With the latest release of OpenAI's Assistants API, which utilizes Code Interpreter, Retrieval, and Function calling, developers are provided with the potential to build and utilize more advanced AI applications. This signifies a gradual shift in the application engineering paradigm from Hard Coded to Orchestration as a service. However, Dify, as a pioneer, has already explored this uncharted territory for six months and, as an open-source product, offers greater openness and collaboration. Its capabilities of self-hosting deployment strategies, multi-model support, RAG engine, APIs, and code extensions more flexibly address the challenges of using Assistants API in terms of cost, data security, and model selection rights.

Self-Hosting Deployment

Dify can process data on independently deployed servers, offering privacy and security. This means sensitive data doesn't need to be sent to external servers, which is particularly important for businesses or individuals with strict data governance requirements. Users can ensure compliance with local data protection regulations and have greater control over their information.

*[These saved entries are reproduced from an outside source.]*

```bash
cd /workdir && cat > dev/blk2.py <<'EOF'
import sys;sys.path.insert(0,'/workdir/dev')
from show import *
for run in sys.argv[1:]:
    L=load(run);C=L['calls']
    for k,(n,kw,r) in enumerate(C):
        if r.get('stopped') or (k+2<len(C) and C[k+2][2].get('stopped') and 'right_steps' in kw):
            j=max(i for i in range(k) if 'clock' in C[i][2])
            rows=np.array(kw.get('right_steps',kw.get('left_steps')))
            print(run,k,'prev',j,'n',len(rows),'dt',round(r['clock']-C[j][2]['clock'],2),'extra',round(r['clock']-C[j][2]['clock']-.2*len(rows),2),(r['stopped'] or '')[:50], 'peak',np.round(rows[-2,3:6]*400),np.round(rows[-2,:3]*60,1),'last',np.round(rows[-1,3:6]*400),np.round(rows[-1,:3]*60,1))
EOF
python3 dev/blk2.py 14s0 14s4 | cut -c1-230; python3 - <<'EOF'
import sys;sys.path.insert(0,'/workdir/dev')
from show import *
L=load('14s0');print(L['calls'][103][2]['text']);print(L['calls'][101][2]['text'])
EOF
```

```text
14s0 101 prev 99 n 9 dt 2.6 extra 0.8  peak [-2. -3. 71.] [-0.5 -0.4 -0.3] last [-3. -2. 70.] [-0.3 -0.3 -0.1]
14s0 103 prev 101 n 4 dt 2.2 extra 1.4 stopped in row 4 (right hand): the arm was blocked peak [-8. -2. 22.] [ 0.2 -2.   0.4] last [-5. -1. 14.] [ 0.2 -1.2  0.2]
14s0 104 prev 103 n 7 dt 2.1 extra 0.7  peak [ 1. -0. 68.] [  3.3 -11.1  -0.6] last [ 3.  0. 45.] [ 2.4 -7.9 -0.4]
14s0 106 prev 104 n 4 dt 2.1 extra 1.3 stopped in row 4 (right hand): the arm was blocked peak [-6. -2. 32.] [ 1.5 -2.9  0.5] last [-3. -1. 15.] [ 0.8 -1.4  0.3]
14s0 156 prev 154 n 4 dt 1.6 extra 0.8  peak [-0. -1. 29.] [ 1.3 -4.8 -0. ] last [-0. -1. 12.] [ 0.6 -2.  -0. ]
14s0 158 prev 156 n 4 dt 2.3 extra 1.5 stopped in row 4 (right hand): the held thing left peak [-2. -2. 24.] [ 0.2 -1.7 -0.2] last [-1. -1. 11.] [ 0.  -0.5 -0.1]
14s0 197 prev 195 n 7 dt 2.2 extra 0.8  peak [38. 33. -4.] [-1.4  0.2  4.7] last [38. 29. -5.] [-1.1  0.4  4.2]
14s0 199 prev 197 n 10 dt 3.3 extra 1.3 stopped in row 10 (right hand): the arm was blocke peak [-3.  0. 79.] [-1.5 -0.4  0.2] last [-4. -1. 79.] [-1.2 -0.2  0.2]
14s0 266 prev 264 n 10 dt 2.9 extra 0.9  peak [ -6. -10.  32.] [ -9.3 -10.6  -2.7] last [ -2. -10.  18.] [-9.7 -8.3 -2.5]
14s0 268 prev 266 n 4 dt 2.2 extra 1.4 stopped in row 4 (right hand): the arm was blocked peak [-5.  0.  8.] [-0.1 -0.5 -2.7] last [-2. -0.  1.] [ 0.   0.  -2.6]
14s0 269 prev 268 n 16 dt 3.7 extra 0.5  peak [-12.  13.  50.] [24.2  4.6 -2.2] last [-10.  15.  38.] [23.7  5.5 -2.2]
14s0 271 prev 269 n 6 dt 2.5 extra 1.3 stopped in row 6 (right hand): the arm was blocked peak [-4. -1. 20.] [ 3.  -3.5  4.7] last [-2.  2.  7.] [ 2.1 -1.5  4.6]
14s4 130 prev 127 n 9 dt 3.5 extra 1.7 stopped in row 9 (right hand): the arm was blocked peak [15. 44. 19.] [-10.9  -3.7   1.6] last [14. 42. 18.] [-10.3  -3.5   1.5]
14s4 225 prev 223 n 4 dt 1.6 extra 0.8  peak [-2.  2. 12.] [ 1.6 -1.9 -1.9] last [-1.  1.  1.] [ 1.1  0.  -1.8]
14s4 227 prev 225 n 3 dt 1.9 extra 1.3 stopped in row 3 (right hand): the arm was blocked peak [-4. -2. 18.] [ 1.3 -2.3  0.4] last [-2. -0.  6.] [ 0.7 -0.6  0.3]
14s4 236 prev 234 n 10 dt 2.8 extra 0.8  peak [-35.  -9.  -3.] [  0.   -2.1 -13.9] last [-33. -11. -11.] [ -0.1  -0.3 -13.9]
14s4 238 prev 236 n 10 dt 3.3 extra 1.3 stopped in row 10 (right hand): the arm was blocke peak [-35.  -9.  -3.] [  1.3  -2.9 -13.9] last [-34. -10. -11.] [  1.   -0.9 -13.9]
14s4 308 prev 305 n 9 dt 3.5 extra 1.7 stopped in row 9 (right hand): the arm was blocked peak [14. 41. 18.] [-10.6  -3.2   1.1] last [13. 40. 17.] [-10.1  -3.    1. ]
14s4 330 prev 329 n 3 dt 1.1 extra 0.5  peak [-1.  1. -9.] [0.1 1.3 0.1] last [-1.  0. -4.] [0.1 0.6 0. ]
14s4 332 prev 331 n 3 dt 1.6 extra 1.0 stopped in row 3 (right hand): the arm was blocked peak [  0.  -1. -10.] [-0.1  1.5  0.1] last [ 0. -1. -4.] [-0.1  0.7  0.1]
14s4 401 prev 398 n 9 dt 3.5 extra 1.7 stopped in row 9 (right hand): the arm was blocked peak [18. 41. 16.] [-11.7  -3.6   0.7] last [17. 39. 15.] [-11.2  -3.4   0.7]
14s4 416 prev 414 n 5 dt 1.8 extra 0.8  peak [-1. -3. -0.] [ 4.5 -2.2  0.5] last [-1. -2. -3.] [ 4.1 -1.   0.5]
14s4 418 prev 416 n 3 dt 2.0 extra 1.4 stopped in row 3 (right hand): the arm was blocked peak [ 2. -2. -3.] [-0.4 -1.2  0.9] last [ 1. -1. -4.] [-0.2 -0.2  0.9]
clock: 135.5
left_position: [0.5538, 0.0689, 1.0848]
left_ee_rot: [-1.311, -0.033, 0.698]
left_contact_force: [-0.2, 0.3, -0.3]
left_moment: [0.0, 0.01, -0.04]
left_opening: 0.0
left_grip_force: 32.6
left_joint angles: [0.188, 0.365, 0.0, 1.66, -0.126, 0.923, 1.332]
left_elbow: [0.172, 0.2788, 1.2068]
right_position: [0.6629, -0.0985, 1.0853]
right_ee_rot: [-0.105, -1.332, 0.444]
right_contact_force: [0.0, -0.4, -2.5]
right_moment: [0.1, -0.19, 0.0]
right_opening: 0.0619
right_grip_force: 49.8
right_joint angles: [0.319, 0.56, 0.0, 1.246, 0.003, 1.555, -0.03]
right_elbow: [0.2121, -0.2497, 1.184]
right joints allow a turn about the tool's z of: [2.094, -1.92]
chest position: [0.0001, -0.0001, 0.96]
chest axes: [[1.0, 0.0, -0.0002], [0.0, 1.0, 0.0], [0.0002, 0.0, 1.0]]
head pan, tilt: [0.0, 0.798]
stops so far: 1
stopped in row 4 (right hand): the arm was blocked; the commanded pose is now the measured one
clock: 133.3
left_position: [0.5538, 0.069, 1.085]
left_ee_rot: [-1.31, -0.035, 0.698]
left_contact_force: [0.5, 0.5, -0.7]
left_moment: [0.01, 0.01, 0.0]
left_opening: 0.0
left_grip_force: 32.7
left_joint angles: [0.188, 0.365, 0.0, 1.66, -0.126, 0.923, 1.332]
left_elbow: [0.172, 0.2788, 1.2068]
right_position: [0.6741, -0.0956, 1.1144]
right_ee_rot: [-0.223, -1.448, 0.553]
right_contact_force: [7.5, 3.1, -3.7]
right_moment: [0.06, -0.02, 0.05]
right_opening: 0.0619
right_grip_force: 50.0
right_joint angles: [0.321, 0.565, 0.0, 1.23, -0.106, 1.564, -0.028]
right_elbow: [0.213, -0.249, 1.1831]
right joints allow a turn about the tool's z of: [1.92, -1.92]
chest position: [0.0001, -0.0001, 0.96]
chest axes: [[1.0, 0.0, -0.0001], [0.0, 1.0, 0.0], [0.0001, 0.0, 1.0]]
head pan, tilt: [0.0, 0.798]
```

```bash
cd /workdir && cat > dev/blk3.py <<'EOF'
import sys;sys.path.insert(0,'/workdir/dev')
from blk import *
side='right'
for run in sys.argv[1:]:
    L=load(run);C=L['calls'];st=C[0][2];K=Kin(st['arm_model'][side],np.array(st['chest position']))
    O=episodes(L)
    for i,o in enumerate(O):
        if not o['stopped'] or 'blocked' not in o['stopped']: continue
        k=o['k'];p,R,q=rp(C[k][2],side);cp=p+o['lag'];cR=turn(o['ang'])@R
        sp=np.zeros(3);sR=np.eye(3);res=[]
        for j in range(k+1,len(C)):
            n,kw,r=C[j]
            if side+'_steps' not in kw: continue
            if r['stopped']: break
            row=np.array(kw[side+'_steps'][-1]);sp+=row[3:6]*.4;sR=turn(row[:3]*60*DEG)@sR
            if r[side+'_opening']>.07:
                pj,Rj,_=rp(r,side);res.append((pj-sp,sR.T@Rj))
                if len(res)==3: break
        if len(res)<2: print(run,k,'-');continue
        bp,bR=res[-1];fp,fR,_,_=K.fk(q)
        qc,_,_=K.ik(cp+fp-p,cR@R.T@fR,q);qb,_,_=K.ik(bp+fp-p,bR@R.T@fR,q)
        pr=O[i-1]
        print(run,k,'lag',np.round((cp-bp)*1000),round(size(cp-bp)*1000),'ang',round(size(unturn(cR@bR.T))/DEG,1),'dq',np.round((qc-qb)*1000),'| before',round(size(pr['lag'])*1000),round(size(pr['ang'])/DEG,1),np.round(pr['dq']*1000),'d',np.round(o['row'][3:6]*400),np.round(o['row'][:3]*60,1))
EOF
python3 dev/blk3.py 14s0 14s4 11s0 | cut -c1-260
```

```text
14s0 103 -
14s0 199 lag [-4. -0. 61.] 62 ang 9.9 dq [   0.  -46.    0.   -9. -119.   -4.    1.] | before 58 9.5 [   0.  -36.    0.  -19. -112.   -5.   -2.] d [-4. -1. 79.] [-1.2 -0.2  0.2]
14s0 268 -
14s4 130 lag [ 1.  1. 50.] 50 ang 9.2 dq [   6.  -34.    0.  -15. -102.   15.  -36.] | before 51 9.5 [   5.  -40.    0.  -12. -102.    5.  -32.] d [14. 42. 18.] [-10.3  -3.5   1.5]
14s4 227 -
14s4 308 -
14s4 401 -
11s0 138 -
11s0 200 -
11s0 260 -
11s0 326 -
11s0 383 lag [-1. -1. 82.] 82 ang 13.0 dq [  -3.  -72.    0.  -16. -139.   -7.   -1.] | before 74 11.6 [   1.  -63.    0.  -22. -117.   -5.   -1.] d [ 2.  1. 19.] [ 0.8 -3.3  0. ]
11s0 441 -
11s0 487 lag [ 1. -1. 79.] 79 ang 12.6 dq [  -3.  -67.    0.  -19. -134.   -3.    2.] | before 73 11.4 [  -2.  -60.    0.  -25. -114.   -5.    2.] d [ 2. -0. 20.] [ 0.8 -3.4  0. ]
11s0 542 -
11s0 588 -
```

Dify has the capability to process data on independently deployed servers, ensuring privacy and security. This allows sensitive data to remain on internal servers, an essential feature for businesses or individuals with strict data governance policies. Users benefit from this by being able to comply with local data protection laws and maintain more control over their information.

Multi-Model Support

Dify is compatible with popular commercial and open-source models, such as OpenAI, Anthropic, and open-source Llama2, which can be either locally deployed or accessed as a Model as a Service. This versatility enables easy switching between models, taking into account factors like budget, specific use cases, and language needs. By adjusting parameters and training methods in open-source models, it's possible to create language models that are specifically tailored to particular business requirements and data characteristics.

RAG Engine

Compared to the Assistants API, Dify's RAG engine supports integration with various vector databases, such as Qdrant, Weaviate, and Milvus/Zilliz, allowing users to choose the storage and retrieval solutions that best suit their data needs. Furthermore, Dify’s RAG engine can process various text and structured data formats and sync with external data through APIs. Its greatest advantage lies in its customizability; users can select and optimize different indexing strategies based on business needs. This includes merging and normalizing query results and implementing TopK strategies to adapt to model window size limitations, thus enhancing semantic relevance without major infrastructure modifications. The Rerank model allows for higher-quality recalls in multi-dataset retrievals without relying on model inference capabilities or dataset descriptions, improving precision in search and response capabilities for complex queries.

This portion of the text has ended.